English is a Foreign Language

They make desolation and call it peace.

Agha Shahid Ali, “Farewell”, The Country With a Post Office (1997)

In the poem Farewell, Kashmiri poet Agha Shahid Ali intersperses the lines, “Your memory gets in the way of my memory / My memory keeps getting in the way of your history” throughout his verses. The lines reveal the tensions and sometimes- contradictory nature of re-telling history. In his text-based work, Pakistani-Canadian artist Amin Rehman similarly traverses the boundaries of history telling and its multiple readings. Drawing from current events, historical texts and his own personal experiences, Rehman visually weaves together words and phrases to reveal the discords of political narrative and its public reckoning.

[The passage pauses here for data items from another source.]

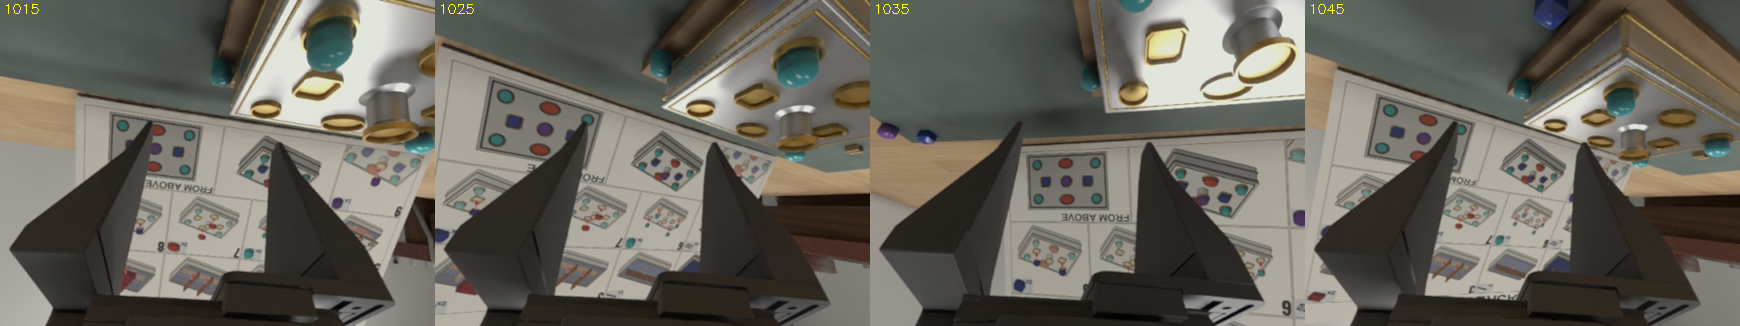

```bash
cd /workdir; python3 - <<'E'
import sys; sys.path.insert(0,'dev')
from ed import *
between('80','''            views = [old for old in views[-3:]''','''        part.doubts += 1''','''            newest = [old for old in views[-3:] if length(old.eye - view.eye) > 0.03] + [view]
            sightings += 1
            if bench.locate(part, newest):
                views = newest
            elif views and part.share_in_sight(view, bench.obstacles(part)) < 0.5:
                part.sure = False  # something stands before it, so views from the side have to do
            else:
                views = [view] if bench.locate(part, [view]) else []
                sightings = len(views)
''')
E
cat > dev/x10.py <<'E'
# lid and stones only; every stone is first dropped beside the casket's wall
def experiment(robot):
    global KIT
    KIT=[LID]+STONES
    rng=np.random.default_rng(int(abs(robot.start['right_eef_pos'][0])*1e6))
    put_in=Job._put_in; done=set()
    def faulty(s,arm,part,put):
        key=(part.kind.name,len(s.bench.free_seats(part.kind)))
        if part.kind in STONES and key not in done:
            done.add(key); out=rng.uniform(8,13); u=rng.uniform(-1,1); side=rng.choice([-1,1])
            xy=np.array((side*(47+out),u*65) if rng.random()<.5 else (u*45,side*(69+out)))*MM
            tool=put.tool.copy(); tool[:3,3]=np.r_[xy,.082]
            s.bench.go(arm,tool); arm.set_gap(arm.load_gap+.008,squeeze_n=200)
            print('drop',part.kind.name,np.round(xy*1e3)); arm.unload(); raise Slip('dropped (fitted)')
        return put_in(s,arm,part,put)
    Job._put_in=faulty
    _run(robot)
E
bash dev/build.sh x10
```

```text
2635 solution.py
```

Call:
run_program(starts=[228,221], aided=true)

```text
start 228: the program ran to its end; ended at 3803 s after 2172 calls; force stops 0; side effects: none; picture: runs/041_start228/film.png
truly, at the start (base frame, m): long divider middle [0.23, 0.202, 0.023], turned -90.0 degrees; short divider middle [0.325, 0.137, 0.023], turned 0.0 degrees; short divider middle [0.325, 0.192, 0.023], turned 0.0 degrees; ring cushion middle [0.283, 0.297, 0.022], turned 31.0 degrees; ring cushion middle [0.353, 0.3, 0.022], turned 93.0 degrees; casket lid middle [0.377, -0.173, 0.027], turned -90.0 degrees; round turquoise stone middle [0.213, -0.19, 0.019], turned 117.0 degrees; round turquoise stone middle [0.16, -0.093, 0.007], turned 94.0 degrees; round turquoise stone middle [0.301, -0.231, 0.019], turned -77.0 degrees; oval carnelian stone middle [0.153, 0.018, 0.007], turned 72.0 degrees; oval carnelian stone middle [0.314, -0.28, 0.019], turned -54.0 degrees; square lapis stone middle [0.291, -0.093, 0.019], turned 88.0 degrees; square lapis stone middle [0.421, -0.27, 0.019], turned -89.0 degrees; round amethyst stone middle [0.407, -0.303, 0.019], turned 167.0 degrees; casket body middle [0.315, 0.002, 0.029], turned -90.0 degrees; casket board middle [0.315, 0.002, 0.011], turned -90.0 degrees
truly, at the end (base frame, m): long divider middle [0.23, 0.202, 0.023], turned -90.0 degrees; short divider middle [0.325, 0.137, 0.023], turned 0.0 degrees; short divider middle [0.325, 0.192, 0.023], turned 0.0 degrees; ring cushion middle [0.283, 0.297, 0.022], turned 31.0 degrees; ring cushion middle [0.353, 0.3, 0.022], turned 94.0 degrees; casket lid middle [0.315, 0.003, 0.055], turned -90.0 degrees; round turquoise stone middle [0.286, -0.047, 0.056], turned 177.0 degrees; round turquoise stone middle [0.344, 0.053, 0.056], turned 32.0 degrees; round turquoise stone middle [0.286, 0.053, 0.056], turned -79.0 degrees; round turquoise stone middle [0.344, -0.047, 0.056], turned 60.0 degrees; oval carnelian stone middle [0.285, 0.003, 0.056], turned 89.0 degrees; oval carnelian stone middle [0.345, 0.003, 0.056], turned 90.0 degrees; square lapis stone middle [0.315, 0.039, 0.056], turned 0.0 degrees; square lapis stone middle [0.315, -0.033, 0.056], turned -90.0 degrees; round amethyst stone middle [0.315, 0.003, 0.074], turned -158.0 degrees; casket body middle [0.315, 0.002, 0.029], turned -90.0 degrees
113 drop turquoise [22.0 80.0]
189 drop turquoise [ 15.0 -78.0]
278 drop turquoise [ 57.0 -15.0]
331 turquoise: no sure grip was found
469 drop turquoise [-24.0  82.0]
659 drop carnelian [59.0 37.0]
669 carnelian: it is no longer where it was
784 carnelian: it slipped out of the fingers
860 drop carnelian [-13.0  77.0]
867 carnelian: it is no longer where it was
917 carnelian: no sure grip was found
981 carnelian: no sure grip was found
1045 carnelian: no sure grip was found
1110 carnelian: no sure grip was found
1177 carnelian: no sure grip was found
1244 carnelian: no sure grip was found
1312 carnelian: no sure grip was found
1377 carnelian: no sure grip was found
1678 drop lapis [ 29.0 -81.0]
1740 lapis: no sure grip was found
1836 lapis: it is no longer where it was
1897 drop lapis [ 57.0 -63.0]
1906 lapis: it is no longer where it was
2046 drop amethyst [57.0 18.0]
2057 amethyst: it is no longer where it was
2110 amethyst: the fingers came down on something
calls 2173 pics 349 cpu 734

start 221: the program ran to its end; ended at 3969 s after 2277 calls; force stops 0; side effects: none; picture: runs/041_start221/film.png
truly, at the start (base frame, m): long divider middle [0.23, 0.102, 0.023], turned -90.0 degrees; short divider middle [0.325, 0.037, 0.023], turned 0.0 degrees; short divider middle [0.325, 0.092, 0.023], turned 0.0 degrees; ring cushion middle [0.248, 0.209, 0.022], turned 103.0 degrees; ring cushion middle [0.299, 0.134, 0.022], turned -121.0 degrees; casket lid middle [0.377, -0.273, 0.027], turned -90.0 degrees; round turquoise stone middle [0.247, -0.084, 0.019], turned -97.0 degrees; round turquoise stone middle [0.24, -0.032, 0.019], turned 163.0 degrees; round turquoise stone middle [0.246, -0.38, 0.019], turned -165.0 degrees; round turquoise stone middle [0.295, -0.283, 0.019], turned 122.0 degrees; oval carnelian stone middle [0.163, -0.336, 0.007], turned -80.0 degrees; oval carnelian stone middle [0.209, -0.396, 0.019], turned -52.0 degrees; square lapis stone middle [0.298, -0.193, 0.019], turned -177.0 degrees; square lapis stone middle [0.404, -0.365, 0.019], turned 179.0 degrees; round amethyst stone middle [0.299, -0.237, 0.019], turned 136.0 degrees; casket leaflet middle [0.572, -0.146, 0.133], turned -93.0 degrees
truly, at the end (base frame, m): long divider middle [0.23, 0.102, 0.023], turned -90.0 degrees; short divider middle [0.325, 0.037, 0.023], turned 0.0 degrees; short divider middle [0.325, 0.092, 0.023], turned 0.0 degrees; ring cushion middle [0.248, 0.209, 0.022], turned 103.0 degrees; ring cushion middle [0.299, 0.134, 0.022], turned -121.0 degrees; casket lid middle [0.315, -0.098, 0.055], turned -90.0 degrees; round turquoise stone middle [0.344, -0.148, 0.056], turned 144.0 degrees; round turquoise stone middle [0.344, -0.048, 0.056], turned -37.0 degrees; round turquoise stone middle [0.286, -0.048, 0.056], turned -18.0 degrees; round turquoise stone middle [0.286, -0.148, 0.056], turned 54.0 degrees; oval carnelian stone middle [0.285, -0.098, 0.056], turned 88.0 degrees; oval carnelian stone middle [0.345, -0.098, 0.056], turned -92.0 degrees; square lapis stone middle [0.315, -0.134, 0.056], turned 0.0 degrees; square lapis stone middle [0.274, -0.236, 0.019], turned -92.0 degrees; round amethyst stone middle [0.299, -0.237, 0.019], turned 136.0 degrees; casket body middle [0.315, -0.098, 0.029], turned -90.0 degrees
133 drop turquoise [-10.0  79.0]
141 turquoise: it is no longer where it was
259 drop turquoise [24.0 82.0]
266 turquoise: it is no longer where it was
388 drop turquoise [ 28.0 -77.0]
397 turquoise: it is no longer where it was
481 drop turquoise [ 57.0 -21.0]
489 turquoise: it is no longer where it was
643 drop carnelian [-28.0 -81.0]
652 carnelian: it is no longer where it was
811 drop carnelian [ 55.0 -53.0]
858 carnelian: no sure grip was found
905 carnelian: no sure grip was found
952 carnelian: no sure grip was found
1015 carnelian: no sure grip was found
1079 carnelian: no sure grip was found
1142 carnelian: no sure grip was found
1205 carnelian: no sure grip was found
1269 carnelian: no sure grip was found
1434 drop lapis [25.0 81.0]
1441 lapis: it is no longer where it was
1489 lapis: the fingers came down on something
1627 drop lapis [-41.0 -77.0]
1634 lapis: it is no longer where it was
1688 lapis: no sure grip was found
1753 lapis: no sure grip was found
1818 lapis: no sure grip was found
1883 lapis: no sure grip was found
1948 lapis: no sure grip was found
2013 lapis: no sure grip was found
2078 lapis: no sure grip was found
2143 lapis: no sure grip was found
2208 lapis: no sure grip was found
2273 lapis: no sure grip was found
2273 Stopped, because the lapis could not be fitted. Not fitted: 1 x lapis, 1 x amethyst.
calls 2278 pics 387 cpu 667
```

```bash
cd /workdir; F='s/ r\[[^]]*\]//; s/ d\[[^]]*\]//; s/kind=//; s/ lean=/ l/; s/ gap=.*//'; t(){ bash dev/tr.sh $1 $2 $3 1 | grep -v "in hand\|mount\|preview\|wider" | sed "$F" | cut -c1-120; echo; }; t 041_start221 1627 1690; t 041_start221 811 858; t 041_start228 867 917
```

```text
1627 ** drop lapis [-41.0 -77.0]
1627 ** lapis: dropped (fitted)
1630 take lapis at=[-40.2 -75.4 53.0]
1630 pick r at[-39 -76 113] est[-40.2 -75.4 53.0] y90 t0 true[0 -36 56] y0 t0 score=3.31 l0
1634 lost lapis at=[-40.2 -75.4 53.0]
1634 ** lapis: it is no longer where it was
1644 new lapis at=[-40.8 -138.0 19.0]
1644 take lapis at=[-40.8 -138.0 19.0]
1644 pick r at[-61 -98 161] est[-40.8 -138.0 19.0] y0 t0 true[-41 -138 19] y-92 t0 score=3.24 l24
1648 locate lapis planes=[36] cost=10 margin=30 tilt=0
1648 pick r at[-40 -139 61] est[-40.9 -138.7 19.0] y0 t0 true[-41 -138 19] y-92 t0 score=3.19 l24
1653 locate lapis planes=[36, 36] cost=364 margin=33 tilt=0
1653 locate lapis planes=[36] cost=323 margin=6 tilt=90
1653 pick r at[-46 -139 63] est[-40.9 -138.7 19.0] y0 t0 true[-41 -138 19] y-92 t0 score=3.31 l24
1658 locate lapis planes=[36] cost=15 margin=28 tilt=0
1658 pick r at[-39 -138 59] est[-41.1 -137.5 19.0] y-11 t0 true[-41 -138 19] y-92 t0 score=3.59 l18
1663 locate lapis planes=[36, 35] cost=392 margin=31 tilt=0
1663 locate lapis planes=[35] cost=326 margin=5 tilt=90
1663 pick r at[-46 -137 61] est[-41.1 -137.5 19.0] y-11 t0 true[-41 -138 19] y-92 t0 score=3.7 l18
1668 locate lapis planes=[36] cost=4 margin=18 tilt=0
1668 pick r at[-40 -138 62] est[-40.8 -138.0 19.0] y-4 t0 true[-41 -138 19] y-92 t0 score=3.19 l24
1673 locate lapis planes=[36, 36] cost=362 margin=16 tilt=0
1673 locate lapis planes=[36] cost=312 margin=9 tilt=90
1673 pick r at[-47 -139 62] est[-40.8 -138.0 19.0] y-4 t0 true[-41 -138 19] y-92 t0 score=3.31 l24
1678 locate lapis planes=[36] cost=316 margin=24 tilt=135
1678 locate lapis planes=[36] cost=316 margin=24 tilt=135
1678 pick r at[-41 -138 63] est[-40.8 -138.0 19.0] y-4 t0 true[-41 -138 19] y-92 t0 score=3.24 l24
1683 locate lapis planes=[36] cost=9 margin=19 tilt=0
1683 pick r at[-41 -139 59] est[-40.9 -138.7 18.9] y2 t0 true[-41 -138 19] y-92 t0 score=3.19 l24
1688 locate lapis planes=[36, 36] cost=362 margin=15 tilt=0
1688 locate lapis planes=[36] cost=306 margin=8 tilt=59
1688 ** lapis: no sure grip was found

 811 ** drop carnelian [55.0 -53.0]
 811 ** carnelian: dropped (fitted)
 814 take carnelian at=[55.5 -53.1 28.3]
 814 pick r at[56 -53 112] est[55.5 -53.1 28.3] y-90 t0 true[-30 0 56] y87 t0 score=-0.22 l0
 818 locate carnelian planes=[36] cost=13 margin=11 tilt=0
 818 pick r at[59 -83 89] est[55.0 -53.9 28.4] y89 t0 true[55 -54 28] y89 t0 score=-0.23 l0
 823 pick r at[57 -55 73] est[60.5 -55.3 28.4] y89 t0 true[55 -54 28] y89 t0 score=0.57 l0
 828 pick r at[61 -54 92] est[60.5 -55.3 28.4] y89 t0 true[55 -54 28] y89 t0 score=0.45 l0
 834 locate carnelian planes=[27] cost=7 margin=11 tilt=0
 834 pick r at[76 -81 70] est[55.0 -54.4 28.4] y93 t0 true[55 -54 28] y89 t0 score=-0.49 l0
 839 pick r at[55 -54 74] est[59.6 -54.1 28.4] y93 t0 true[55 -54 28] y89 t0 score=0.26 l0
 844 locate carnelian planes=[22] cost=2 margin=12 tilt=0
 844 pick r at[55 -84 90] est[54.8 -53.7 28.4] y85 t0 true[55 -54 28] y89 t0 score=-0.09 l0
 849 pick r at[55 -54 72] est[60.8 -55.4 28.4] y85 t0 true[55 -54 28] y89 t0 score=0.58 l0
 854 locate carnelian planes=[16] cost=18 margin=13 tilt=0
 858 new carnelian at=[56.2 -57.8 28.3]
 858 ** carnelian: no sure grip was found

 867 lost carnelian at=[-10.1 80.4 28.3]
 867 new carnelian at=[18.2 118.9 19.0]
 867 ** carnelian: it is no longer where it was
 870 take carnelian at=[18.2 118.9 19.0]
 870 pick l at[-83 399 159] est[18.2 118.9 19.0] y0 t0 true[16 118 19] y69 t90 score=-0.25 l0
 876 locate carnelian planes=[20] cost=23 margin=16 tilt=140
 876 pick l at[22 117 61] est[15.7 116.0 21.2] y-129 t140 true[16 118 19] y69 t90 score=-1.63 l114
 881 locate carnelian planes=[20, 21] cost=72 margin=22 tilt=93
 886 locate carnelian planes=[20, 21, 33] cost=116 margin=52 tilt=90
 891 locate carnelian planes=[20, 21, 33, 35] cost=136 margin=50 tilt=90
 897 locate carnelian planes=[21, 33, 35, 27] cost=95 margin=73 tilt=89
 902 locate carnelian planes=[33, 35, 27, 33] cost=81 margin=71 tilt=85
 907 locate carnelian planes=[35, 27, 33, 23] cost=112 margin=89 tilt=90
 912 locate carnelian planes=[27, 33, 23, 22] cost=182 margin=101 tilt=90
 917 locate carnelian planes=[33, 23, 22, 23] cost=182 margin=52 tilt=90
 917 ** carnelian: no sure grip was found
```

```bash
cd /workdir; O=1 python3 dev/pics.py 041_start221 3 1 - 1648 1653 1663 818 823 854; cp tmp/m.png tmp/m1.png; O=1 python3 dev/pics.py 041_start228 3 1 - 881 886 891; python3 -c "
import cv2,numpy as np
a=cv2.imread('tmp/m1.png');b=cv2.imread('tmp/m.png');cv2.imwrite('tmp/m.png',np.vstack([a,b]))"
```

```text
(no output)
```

Since moving to Canada from Pakistan in 1990, Amin Rehman has consistently delved into socio-political themes in his work. Rehman reflects, “It’s always a challenge to exhibit politically charged work. My position is one that involves negotiating but not compromising, so that, as an artist, I don’t play to the tune of hegemony.”[1] Rehman’s uncompromised and indeed provocative works push for a re-examination of both historic and contemporary texts that, despite being conveyed through simple English phrases and word pairings, question the power dynamics within situations of political unrest.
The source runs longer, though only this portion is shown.